Fortuna MFC GUI Monitor

I have developed an MFC application (Dev Studio .Net Project here) which generates passwords and has a monitor to allow for viewing of the internal state of the Fortuna prng. 

The Password Generator

Here is the password generation dialog:

Note that repeated characters are allowed in the password (this makes it more difficult for someone doing a brute force search of all possible passwords).  I also use the method of choosing password characters outlined in the book "Secure Programming Cookbook for C and C++" by John Viega and Matt Messier.  See recipe 11.11 "Getting a Random Integer in a Range" for all the gory details.

The checkboxes are provided to limit the symbols used in the password.  If you don't want the punctuation characters ! etc, disable that checkbox.

If you only want to run (as opposed to debug and see the source code) the password generator program, here are the required binaries.  Note that this also includes the monitor described next.

The Monitor

In the code I've used the preprocessor symbol FORTUNAMONITOR to turn monitoring on and off.  In a production environment the extra data members and data cache used to measure the compressibility of the raw data should not be used.

Each pool object has a hash of the current pool state as well as a vector to accumulate incoming data (called the raw data).  When the incoming raw data exceeds 1024 bytes, they are appended to the current hashed state and a new hash is determined.  Then the raw data vector is erased and the 'Compact Pool Count' counter is incremented.

The source info allows the raw data for each source to be viewed in the 'Peek' edit box.  In this example the data for Ping is being examined.  Each source can optionally turn on the Compression test to test for total failure of the data source.  Just because a source has low compression does not mean that it is a good source of cryptographically strong random data, but it does give an indication if the data has totally failed.
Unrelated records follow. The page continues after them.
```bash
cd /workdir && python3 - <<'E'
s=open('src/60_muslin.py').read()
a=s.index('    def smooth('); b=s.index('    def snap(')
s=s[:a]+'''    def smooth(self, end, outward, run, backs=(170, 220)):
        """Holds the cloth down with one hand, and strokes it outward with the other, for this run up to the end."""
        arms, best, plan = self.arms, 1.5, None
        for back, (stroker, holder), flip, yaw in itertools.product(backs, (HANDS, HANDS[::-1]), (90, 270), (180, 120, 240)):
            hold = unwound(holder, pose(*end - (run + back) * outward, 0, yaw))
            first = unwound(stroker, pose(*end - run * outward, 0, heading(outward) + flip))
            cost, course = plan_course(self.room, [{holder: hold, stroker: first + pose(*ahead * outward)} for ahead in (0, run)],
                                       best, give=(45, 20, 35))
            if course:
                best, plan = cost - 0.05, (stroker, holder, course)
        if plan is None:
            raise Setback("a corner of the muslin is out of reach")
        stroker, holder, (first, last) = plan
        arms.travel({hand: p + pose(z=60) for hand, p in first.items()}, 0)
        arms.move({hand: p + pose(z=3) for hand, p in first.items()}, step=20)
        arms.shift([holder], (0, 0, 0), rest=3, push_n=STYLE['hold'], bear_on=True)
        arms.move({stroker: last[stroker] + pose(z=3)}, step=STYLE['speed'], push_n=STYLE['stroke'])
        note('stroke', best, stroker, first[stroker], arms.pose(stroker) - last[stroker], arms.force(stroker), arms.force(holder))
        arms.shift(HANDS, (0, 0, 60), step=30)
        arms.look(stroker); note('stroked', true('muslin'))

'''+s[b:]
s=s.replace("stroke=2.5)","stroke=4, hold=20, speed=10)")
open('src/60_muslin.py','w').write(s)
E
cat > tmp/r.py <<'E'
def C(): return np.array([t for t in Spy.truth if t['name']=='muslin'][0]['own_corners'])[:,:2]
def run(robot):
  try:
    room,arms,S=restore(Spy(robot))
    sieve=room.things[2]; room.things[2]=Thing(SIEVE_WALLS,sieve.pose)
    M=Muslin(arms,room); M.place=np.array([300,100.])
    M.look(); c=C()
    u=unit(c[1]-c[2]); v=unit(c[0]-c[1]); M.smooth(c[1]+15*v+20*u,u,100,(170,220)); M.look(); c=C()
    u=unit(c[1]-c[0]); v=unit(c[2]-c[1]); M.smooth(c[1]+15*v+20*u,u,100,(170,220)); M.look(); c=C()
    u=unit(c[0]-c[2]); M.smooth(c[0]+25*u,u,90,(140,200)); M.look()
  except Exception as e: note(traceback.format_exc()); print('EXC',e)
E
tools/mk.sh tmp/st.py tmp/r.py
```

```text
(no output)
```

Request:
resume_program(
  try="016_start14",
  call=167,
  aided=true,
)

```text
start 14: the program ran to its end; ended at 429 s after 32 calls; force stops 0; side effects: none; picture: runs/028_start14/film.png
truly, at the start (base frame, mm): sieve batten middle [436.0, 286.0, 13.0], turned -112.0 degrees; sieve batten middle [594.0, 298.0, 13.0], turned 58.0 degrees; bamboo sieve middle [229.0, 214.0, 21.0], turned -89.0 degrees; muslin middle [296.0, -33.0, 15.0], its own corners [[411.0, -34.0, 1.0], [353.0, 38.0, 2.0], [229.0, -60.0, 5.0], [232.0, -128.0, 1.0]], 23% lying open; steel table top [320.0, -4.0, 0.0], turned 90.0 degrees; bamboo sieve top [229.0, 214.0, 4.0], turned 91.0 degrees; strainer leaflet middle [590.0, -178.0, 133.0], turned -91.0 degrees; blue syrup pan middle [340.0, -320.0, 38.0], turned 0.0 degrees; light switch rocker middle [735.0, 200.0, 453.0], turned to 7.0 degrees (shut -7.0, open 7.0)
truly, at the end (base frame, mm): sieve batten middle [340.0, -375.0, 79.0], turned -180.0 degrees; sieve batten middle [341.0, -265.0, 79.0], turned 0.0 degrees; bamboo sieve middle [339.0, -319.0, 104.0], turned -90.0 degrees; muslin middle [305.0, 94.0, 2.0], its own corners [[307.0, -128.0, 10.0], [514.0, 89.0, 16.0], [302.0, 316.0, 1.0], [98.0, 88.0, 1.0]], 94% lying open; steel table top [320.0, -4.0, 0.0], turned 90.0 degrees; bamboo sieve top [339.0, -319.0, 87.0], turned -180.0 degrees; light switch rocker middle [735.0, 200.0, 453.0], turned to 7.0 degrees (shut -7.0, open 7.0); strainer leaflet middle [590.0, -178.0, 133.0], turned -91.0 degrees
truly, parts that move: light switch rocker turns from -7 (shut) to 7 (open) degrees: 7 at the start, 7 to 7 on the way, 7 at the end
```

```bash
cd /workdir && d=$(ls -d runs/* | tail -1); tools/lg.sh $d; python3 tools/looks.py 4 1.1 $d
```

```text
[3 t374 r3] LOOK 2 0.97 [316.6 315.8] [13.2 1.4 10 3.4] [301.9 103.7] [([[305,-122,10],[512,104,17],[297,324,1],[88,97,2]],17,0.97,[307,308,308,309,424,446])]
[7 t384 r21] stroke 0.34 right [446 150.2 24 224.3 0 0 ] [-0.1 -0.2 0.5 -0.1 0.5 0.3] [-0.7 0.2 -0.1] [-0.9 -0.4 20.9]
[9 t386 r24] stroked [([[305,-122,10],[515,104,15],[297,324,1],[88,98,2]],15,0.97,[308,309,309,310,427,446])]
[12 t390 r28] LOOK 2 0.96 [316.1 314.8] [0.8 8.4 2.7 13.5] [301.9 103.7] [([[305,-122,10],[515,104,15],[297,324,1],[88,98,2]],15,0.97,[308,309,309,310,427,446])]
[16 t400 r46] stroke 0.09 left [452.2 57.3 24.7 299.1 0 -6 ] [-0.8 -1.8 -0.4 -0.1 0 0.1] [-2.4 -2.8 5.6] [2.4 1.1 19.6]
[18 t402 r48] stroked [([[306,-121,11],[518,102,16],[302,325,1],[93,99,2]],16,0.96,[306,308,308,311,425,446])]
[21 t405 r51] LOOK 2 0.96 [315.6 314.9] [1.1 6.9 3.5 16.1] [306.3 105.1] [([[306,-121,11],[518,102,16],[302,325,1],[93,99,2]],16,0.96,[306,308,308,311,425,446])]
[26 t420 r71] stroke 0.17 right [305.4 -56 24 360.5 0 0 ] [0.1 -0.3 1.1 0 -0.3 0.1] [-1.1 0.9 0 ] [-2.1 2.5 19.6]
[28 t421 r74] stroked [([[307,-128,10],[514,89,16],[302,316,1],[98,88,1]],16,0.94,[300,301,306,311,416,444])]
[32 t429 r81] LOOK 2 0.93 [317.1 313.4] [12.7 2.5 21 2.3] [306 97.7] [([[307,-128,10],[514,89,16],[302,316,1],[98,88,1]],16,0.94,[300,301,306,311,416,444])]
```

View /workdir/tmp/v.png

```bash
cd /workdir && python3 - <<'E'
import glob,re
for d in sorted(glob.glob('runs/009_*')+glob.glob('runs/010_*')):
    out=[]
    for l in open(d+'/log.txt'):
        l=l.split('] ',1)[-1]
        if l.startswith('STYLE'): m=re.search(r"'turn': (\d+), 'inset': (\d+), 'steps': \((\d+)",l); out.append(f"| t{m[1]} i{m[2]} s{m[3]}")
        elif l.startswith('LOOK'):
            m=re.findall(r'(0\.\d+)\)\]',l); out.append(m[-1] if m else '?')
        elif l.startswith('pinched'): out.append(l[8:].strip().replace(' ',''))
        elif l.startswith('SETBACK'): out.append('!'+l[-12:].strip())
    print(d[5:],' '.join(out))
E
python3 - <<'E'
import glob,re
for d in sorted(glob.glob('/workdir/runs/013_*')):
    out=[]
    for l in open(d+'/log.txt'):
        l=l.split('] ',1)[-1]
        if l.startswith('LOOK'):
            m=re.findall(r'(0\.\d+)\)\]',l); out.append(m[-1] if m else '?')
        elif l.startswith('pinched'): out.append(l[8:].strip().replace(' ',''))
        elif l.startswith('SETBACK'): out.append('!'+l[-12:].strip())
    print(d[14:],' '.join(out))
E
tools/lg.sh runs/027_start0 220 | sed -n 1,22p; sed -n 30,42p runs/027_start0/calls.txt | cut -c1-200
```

The registry data sources typically have a compression of up to 50%, which is not too surprising.

The compression is done using zlib.  The compression is performed on the last 32K of raw data from the given source (each source has it's own cache).  For performance reasons the data caching must be turned on manually.  I used a 32K cache because the zlib compression algorithm uses a 32K sliding window as a dictionary lookup.